The Sangihe scops owl (Otus collari) is an owl species endemic to the Sangihe Island of Indonesia.

== Size ==
The Sangihe scops owl is relatively small. This bird has long narrow wings, a small beak and tail. The owl has weak toes and claws. The length of the owl's ear tufts is a moderate length. Their wing length is around 158–166 mm, and their average weight is 76 grams. The overall average length measurement of this bird is 7.5–7.8 inches tall.

== Description ==
The Sangihe scops owl has a brown complexion to it. However, its facial disk has a pinch of white above the eyes. It has sporadic black streaks and patches, as each bird is unique and excellent for camouflage in its forest habitat. The upper parts are brown with dark shaft streaks. The bird's eyes are yellow with red pupils. It has tan feathers in its midsection. Along with that, the Sangihe scops owl's call sounds similar to a frail whistle. Its call is high pitched and can last from 7–8 seconds long.

== History ==
The Sangihe scops owl is most likely part of a species group centered on Otus manadensis. Their original specimens were collected in 1866 and 1867. These owls were thought to be part of Otus magicus for a little bit. However, in 1996, examination of photographs and vocalization revealed that their species had differences from both O. mandensis and O. magicus. These birds are very closely related to O. mandensis because of their strong similarities, but are considered to be a separate species. The Sangihe scops owl is one of the 17 species of scops owls that can be found in Indonesia and is a member of the family Strigidae. The nocturnal Sangihe scops owl is distinguished by its unique sounds, which resemble high-pitched whistles. It is monotypic, no subspecies are recognized.

== Diet ==
Their diet consists of eating large insects, earthworms, small reptiles, mammals and birds.
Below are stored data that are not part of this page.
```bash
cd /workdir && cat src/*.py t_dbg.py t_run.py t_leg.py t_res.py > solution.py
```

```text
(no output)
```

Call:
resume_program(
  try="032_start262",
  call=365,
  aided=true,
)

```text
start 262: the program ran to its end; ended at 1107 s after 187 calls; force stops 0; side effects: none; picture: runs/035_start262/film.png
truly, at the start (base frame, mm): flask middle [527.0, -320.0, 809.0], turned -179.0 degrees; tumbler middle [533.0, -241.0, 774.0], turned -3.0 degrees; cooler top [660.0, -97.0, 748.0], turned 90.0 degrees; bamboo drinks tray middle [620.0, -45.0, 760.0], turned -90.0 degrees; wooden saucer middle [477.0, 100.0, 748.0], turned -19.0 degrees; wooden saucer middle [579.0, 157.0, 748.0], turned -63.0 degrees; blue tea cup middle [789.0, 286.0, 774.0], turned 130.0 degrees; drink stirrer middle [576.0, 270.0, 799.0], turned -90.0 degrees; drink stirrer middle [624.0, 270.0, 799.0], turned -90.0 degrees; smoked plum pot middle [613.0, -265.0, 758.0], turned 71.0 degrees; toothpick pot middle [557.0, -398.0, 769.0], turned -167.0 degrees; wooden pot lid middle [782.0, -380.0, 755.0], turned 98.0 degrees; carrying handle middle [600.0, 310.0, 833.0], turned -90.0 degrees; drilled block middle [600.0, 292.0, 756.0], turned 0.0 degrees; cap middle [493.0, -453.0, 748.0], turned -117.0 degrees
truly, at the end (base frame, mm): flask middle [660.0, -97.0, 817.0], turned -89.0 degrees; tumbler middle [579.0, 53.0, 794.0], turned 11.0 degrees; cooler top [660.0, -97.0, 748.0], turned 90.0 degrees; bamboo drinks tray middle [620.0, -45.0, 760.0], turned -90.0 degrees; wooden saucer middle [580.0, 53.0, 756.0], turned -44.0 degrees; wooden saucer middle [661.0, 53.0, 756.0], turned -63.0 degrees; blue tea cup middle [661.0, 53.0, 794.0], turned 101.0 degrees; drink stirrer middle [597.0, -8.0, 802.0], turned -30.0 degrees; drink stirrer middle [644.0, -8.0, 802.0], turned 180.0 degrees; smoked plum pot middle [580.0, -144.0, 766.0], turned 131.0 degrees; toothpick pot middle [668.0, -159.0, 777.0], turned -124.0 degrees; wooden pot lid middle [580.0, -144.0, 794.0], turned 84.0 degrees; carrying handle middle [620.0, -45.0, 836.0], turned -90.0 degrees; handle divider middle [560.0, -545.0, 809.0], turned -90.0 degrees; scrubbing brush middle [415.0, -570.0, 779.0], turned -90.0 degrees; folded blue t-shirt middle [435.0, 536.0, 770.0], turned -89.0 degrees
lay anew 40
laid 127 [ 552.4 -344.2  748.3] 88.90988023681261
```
== Threats and population ==
These birds do not have any danger that can threaten their population dramatically, but they still have minor threats. These threats consist of destruction of primary forest taking away their habitats. Along with that, these birds also have threats from larger species hunting them. They are not globally threatened, and observations show that the species readily tolerates human-altered habitats. However, there will always be environmental dangers such as deforestation and natural disasters. Their population ranges somewhere in between 10,000-25,000 and has been confirmed to be sustained. These birds appear widespread and relatively common within the single-island range of the Sangihe Islands.

== Habitat ==
These birds are exclusive to the islands of Sangihe, mainly in North Sangihe in Southeast Asia next to Indonesia. They favor forests and mixed plantations. It is common and widespread on the island. They commonly reside in agricultural areas with trees up to 1150 feet and bushes.